Iran-China joint scientific program enters new phase
TEHRAN – The Silk Road Science Fund (SRSF), an organization operated jointly by the Iranian Vice Presidency for Science and Technology and the Chinese Academy of Sciences, has launched the seventh edition of a program to provide support for joint scientific activities by Iranian and Chinese researchers.
The SRSF has issued a call for joint projects from the Iranian and Chinese researchers and technical experts that will receive support from the Iran National Science Foundation (INSF) -a department of the Iranian Vice Presidency for Science and Technology- and the Chinese Academy of Sciences (CAS).
The program will sponsor joint research and development projects and hold joint workshops between the two countries’ researchers.
A maximum of six joint research projects will receive approval to benefit from the fund’s support in the fields of water science and advanced materials within the framework of research and development projects.
The call for projects will be open until June 19, as the Iranian researchers can submit their joint proposals in the Silk Road Science Fund’s online system.
The final results on the projects qualified to receive support from the fund will be announced in early October, and the joint research projects will officially kick off in January 2023.

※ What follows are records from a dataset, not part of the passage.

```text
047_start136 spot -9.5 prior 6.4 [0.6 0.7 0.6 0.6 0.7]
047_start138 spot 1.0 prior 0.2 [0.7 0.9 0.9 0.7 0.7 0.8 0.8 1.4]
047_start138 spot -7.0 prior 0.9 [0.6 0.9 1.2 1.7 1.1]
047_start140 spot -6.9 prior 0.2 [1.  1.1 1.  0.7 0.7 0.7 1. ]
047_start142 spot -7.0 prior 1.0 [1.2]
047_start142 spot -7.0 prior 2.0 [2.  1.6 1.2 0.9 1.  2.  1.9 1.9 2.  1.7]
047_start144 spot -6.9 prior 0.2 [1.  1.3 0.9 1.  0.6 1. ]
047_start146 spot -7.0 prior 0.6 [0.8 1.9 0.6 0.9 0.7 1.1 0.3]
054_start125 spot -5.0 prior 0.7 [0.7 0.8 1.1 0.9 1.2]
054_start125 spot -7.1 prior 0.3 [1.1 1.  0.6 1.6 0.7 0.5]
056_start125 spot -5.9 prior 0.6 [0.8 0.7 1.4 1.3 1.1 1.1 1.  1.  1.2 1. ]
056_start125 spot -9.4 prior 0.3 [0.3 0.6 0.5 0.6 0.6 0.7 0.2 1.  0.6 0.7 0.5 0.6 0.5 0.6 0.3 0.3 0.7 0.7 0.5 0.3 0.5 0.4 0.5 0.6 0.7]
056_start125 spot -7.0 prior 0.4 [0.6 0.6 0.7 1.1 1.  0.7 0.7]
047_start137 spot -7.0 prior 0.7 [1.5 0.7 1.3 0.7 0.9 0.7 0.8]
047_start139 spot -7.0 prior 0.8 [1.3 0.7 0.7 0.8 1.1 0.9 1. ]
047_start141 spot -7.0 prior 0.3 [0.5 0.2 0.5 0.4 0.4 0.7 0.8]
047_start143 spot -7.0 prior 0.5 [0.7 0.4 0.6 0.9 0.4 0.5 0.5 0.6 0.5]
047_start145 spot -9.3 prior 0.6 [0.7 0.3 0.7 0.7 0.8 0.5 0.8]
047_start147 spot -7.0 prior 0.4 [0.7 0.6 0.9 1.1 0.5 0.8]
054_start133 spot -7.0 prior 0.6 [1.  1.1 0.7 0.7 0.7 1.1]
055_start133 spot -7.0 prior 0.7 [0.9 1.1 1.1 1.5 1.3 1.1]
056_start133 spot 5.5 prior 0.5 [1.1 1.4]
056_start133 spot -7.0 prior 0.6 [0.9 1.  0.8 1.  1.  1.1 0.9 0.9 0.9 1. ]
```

Science diplomacy at highest level
Data from the Scopus International Citation Database show that Iran’s scientific diplomacy has reached more than 34 percent since the beginning of 2021, the highest level in the past 20 years.
Science diplomacy is the use of scientific collaborations among nations to address common problems and build constructive international partnerships. It is a form of new diplomacy and has become an umbrella term to describe a number of formal or informal technical, research-based, academic, or engineering exchanges, within the general field of international relations.
Comparing the rate of 2020 with 2019, Iran with a growth of 12.5 percent and with a slight difference from India has gained second place in the world in terms of the growth of world science diplomacy, Mohammad Javad Dehghani, head of the Islamic World Science Citation Center (ISC), said.
In 2011, the share of Iranian articles with international participation was about 16.5 percent, which increased to 19.7 percent in 2016 and gradually in the following years, so that in 2020 and 2021, reached 30.5 and 34.2 percent, respectively, he added.
The share of Iranian articles with international participation has had significant growth of 209 percent during an eight-year period (2013-2020), becoming the Islamic world’s leading country in science diplomacy, according to the Scopus International Citation Database.